I have a JTextField being added to an OverlayLayout, but the JTextField automatically scales to be the dimensions of the entire panel, which I don't want. I also don't want to mess with the dimensions of the JTextField because the default height is just right for the font, and the width is supposed to be defined by the number of columns in the constructor. What would be the right way to fix this?
Here's the relevant code that I have now: frame = new JFrame("frame"); frame.setResizable(false);
panel = new GamePanel();
panel.setPreferredSize(new Dimension(500,300));
panel.setLayout(new OverlayLayout(panel));
JTextField t = new JTextField(50);
panel.add(t);
frame.add(panel);
frame.pack();
frame.setVisible(true);
GamePanel is just a subclass of JPanel; it doesn't do anything that would affect the JTextField.

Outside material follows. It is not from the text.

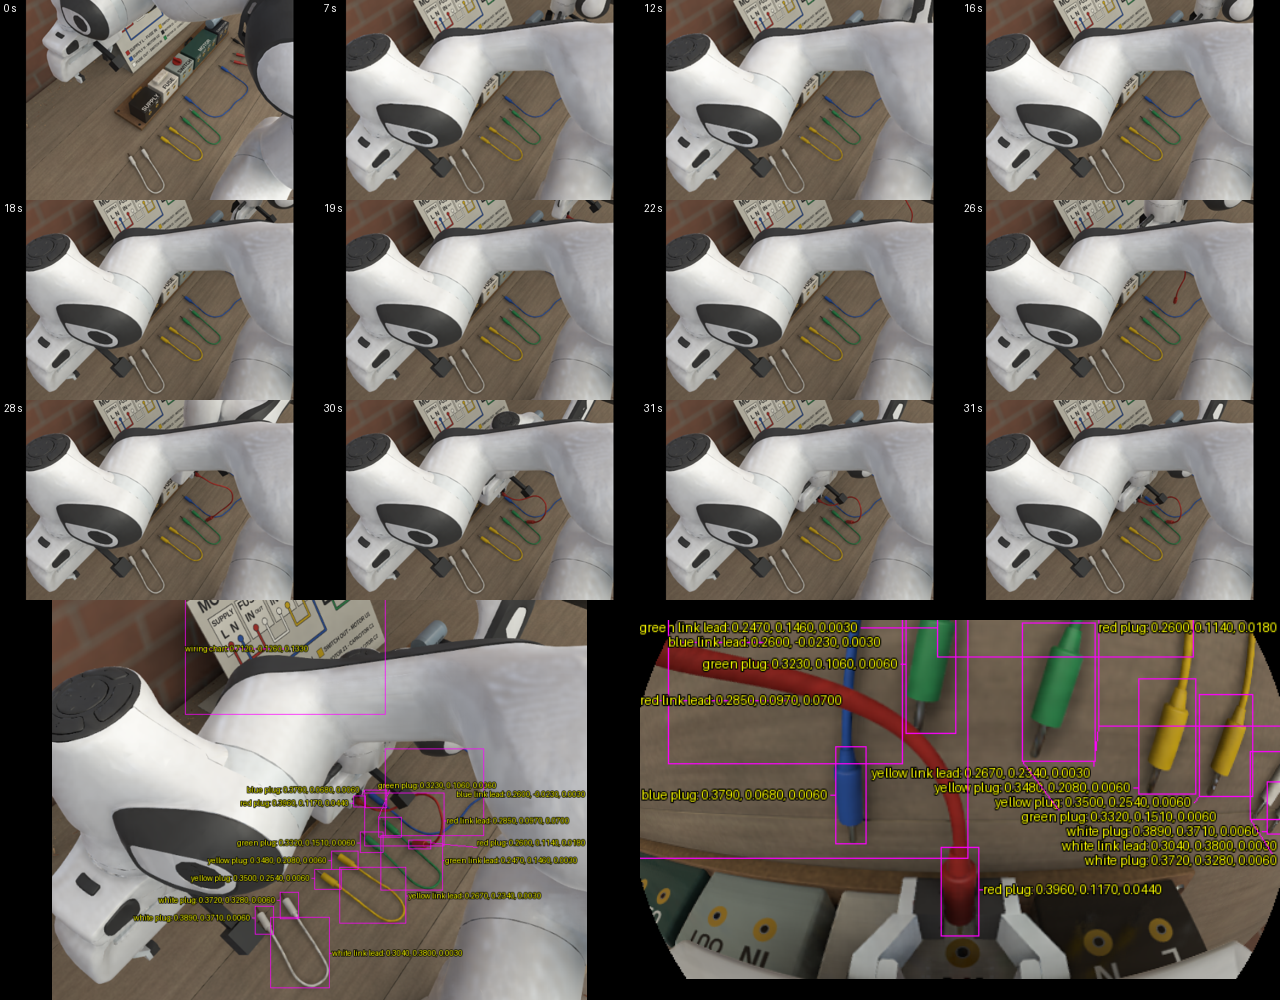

EDIT: ok, I've heard now that using the default Swing layout managers isn't the best idea. kleopatra linked a page that refers to three third-party layouts that should accomplish pretty much everything you need to do, but I can't find anything that would let me overlay a text field (or other component) onto another custom-rendered panel. What would be the right approach?
Does this work as you want it?
import java.awt.BorderLayout;
import java.awt.Color;
import java.awt.Dimension;
import java.awt.LayoutManager;
import javax.swing.JTextField;
import javax.swing.JFrame;
import javax.swing.JPanel;
import javax.swing.OverlayLayout;
public class OverlaySampleAlignment0 {
public static void main(String args[]) {
JFrame frame = new JFrame("Overlay Example");
frame.setDefaultCloseOperation(JFrame.EXIT_ON_CLOSE);
JPanel panel = new JPanel();
panel.setPreferredSize(new Dimension(500,300));
LayoutManager overlay = new OverlayLayout(panel);
panel.setLayout(overlay);
JTextField field = new JTextField("", 12);
field.setMaximumSize(field.getPreferredSize());
//button.setMaximumSize(new Dimension(25, 25));
field.setBackground(Color.white);
field.setAlignmentX(0.0f);
field.setAlignmentY(0.0f);
panel.add(field);
frame.add(panel);
frame.setResizable(false);
frame.pack();
frame.setVisible(true);
}
}
The height is exactly the height needed for the font, and the width is (in my example) 12 "columns" (JTextField does not use a monospaced font by default in my Java setup). Additionally I aligned it in the upper left corner.
This might also help trouble-shooting layout issues: Link
Most of the code is copied from here: Link. I just added the setMaximumSize(...)
and used a JTextField instead of buttons etc.